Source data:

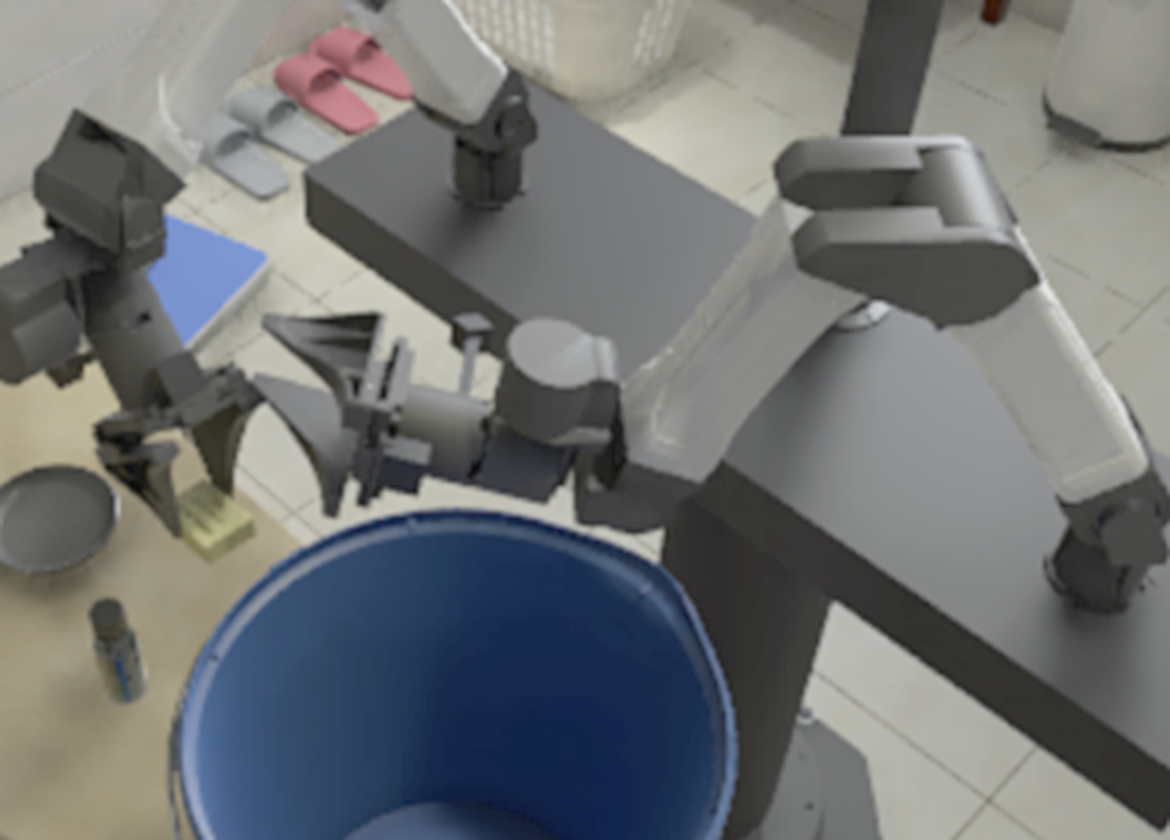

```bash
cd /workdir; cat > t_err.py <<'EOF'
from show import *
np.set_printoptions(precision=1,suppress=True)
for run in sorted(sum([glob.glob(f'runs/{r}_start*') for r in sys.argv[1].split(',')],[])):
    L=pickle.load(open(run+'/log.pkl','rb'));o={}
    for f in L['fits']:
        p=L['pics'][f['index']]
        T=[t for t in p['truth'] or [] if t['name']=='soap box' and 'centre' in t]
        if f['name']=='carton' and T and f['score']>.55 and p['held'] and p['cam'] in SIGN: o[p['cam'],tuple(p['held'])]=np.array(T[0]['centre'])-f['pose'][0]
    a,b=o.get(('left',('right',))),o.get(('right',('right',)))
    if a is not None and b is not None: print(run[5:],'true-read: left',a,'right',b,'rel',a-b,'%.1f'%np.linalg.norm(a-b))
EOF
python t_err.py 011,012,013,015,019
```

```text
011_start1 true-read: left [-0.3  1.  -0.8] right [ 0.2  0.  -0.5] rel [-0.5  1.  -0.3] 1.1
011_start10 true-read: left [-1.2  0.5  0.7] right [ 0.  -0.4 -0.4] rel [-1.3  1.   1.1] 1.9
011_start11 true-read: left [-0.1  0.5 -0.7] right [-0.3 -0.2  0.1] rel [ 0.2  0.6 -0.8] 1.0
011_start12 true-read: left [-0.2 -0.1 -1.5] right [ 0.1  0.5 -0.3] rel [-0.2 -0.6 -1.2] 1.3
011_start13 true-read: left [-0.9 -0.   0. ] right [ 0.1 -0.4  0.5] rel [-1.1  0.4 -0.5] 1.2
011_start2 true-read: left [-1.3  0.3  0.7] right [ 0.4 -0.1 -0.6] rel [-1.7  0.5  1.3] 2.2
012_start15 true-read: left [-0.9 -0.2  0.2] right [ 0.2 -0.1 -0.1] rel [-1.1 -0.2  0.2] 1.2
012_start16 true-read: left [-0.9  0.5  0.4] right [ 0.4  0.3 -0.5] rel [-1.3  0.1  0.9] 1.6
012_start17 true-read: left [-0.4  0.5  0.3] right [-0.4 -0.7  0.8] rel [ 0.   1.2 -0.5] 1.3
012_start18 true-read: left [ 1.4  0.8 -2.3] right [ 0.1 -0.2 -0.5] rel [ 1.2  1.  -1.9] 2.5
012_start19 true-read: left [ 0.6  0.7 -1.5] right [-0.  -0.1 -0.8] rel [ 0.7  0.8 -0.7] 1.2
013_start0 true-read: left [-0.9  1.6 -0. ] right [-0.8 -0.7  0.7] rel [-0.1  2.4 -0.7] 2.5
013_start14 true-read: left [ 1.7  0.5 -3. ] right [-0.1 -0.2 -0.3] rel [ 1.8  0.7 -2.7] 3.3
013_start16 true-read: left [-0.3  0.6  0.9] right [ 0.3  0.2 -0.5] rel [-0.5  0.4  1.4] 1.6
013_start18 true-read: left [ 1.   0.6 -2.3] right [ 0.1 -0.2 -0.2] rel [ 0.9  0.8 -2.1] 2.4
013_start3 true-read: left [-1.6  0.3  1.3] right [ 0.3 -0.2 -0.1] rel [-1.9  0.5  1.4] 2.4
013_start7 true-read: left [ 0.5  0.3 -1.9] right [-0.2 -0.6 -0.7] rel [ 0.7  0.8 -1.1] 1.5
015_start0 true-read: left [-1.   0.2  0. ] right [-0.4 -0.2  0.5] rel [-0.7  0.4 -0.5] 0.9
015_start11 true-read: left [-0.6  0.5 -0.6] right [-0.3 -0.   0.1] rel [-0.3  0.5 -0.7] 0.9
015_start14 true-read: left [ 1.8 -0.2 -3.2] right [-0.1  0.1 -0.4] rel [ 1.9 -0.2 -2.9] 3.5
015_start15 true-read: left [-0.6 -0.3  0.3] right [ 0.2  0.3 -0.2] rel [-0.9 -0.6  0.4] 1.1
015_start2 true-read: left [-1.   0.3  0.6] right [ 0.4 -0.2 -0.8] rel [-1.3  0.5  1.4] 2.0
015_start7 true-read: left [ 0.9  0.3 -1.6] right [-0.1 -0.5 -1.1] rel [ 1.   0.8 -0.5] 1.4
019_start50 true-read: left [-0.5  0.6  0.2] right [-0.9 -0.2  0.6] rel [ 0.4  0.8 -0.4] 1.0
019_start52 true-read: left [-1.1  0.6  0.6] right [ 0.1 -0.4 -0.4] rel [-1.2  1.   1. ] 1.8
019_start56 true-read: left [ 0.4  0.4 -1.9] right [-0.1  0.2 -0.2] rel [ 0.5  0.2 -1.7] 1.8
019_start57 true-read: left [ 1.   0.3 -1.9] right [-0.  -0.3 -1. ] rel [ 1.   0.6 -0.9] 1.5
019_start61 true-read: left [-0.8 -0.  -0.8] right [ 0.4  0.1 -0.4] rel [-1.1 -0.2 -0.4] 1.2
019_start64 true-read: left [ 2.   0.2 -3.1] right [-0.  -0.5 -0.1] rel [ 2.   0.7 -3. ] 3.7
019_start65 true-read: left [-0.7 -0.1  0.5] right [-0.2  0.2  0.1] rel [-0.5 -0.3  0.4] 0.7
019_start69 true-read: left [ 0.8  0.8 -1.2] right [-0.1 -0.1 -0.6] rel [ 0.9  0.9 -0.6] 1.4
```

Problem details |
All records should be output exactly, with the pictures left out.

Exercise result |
```bash
cd /workdir; cat > t_err.py <<'EOF'
from show import *
np.set_printoptions(precision=1,suppress=True)
for run in sorted(sum([glob.glob(f'runs/{r}_start*') for r in sys.argv[1].split(',')],[])):
    L=pickle.load(open(run+'/log.pkl','rb'));o={}
    for f in L['fits']:
        p=L['pics'][f['index']]
        T=[t for t in p['truth'] or [] if t['name']=='soap box' and 'centre' in t]
        if f['name']=='carton' and T and f['score']>.55 and p['held'] and p['cam'] in SIGN: o[p['cam'],tuple(p['held'])]=np.array(T[0]['centre'])-f['pose'][0]
    a,b=o.get(('left',('right',))),o.get(('right',('right',)))
    if a is not None and b is not None: print(run[5:],'true-read: left',a,'right',b,'rel',a-b,'%.1f'%np.linalg.norm(a-b))
EOF
python t_err.py 011,012,013,015,019
```

```text
011_start1 true-read: left [-0.3  1.  -0.8] right [ 0.2  0.  -0.5] rel [-0.5  1.  -0.3] 1.1
011_start10 true-read: left [-1.2  0.5  0.7] right [ 0.  -0.4 -0.4] rel [-1.3  1.   1.1] 1.9
011_start11 true-read: left [-0.1  0.5 -0.7] right [-0.3 -0.2  0.1] rel [ 0.2  0.6 -0.8] 1.0
011_start12 true-read: left [-0.2 -0.1 -1.5] right [ 0.1  0.5 -0.3] rel [-0.2 -0.6 -1.2] 1.3
011_start13 true-read: left [-0.9 -0.   0. ] right [ 0.1 -0.4  0.5] rel [-1.1  0.4 -0.5] 1.2
011_start2 true-read: left [-1.3  0.3  0.7] right [ 0.4 -0.1 -0.6] rel [-1.7  0.5  1.3] 2.2
012_start15 true-read: left [-0.9 -0.2  0.2] right [ 0.2 -0.1 -0.1] rel [-1.1 -0.2  0.2] 1.2
012_start16 true-read: left [-0.9  0.5  0.4] right [ 0.4  0.3 -0.5] rel [-1.3  0.1  0.9] 1.6
012_start17 true-read: left [-0.4  0.5  0.3] right [-0.4 -0.7  0.8] rel [ 0.   1.2 -0.5] 1.3
012_start18 true-read: left [ 1.4  0.8 -2.3] right [ 0.1 -0.2 -0.5] rel [ 1.2  1.  -1.9] 2.5
012_start19 true-read: left [ 0.6  0.7 -1.5] right [-0.  -0.1 -0.8] rel [ 0.7  0.8 -0.7] 1.2
013_start0 true-read: left [-0.9  1.6 -0. ] right [-0.8 -0.7  0.7] rel [-0.1  2.4 -0.7] 2.5
013_start14 true-read: left [ 1.7  0.5 -3. ] right [-0.1 -0.2 -0.3] rel [ 1.8  0.7 -2.7] 3.3
013_start16 true-read: left [-0.3  0.6  0.9] right [ 0.3  0.2 -0.5] rel [-0.5  0.4  1.4] 1.6
013_start18 true-read: left [ 1.   0.6 -2.3] right [ 0.1 -0.2 -0.2] rel [ 0.9  0.8 -2.1] 2.4
013_start3 true-read: left [-1.6  0.3  1.3] right [ 0.3 -0.2 -0.1] rel [-1.9  0.5  1.4] 2.4
013_start7 true-read: left [ 0.5  0.3 -1.9] right [-0.2 -0.6 -0.7] rel [ 0.7  0.8 -1.1] 1.5
015_start0 true-read: left [-1.   0.2  0. ] right [-0.4 -0.2  0.5] rel [-0.7  0.4 -0.5] 0.9
015_start11 true-read: left [-0.6  0.5 -0.6] right [-0.3 -0.   0.1] rel [-0.3  0.5 -0.7] 0.9
015_start14 true-read: left [ 1.8 -0.2 -3.2] right [-0.1  0.1 -0.4] rel [ 1.9 -0.2 -2.9] 3.5
015_start15 true-read: left [-0.6 -0.3  0.3] right [ 0.2  0.3 -0.2] rel [-0.9 -0.6  0.4] 1.1
015_start2 true-read: left [-1.   0.3  0.6] right [ 0.4 -0.2 -0.8] rel [-1.3  0.5  1.4] 2.0
015_start7 true-read: left [ 0.9  0.3 -1.6] right [-0.1 -0.5 -1.1] rel [ 1.   0.8 -0.5] 1.4
019_start50 true-read: left [-0.5  0.6  0.2] right [-0.9 -0.2  0.6] rel [ 0.4  0.8 -0.4] 1.0
019_start52 true-read: left [-1.1  0.6  0.6] right [ 0.1 -0.4 -0.4] rel [-1.2  1.   1. ] 1.8
019_start56 true-read: left [ 0.4  0.4 -1.9] right [-0.1  0.2 -0.2] rel [ 0.5  0.2 -1.7] 1.8
019_start57 true-read: left [ 1.   0.3 -1.9] right [-0.  -0.3 -1. ] rel [ 1.   0.6 -0.9] 1.5
019_start61 true-read: left [-0.8 -0.  -0.8] right [ 0.4  0.1 -0.4] rel [-1.1 -0.2 -0.4] 1.2
019_start64 true-read: left [ 2.   0.2 -3.1] right [-0.  -0.5 -0.1] rel [ 2.   0.7 -3. ] 3.7
019_start65 true-read: left [-0.7 -0.1  0.5] right [-0.2  0.2  0.1] rel [-0.5 -0.3  0.4] 0.7
019_start69 true-read: left [ 0.8  0.8 -1.2] right [-0.1 -0.1 -0.6] rel [ 0.9  0.9 -0.6] 1.4
```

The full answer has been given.